Crow optimization algorithm (COA)

The COA was inspired by the life of crows [31]. Crows hide their food in a safe place. Each crow may pursue other crows to steal their food. First, we initialize the location of the crows as follows: [21]:

$$CR_{j}^{it} = \left[ {CR_{1}^{i} ,CR_{2}^{i} ,..,CR_{d}^{i} } \right],$$

(20)

where \(CR_{j}^{it}\) is the ith location of crow in the jth dimension and d is the number of dimensions.
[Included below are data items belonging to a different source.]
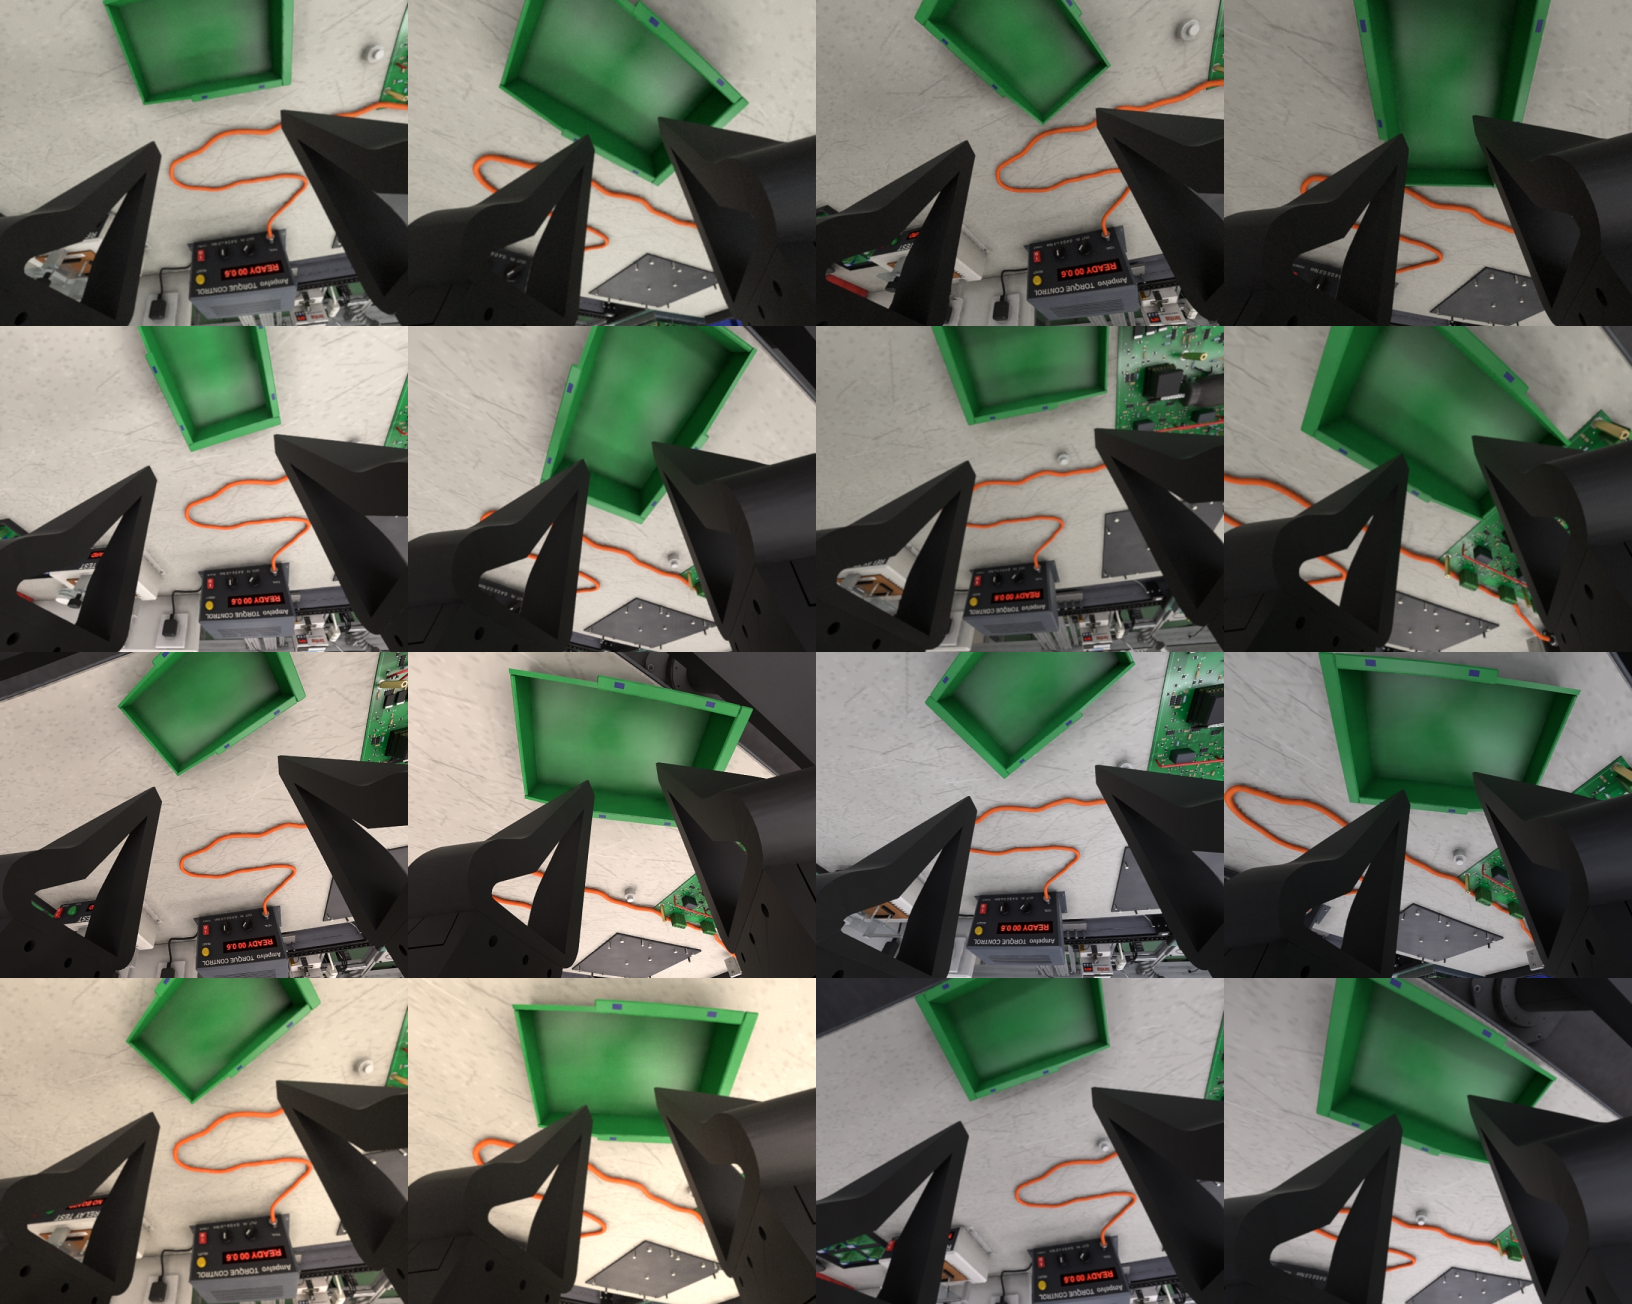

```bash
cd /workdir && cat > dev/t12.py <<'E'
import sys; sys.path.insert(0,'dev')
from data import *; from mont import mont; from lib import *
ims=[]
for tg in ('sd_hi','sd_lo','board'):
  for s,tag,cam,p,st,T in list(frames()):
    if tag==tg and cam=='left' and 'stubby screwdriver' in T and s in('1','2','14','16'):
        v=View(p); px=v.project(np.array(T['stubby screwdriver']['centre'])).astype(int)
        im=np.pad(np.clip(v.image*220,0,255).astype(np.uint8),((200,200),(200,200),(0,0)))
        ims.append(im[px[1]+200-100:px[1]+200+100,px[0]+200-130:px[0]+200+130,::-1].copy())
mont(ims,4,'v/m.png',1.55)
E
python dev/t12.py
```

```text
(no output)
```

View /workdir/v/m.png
The COA uses a memory to save the best solutions:

$$M_{j}^{i} = \left[ {m_{1}^{i} ,m_{2}^{i} ,..,m_{d}^{i} } \right],$$

(21)

where \(M_{j}^{i}\) is the ith memory in the jth dimension. The crow search algorithm (COA) uses two scenarios to find optimal solutions. The first scenario assumes that the first crow knows that the second crow is following it. The first crow deceives the second crow. The first crow updates its location based on the following equation.

$$X_{j}^{t + 1} = \left[ \begin{gathered} X_{j}^{t} + r_{i} \times fl_{j}^{t} \times \left( {M_{i}^{t} - X_{j}^{t} } \right) \leftarrow r_{j} \ge AP_{j}^{t} \hfill \\ Select\left( a \right)\left( {random} \right)\left( {location} \right) \hfill \\ \end{gathered} \right],$$

(22)

where \(X_{j}^{t + 1}\) is the jth location at t + 1 iteration, \(M_{i}^{t}\) is the ith memory at iteration t, \(AP_{j}^{t}\) is the awareness probability of the crow j, \(r_{i}\) is the random number, \(Y_{j}^{t}\) is the current location of crow. The second scenario assumes that the first crow does not know that the second crow is following it. The second crow update its locations based on the following equation [9]:

$$X_{j}^{t + 1} = X_{j}^{t} + r_{j} \times fl_{j}^{t} \times \left( {M_{i}^{t} - X_{j}^{t} } \right),$$

(23)

where \(X_{j}^{t + 1}\) is the new location of the jth crow. The COA updates the memory using Eq. 24:

$$M_{{}}^{t + 1} = \left[ \begin{gathered} X_{i}^{t + 1} \leftarrow fitness\left( {X_{i}^{t + 1} } \right) > X_{i}^{t} \hfill \\ M_{i}^{t} \hfill \\ \end{gathered} \right].$$

(24)

The first step is to define the initial positions of the crows. The objective function value is used to determine the best crow. Then, we use one of the scenarios to update the crow location. The memory is updated at each level. The process continues until the convergence criteria are met.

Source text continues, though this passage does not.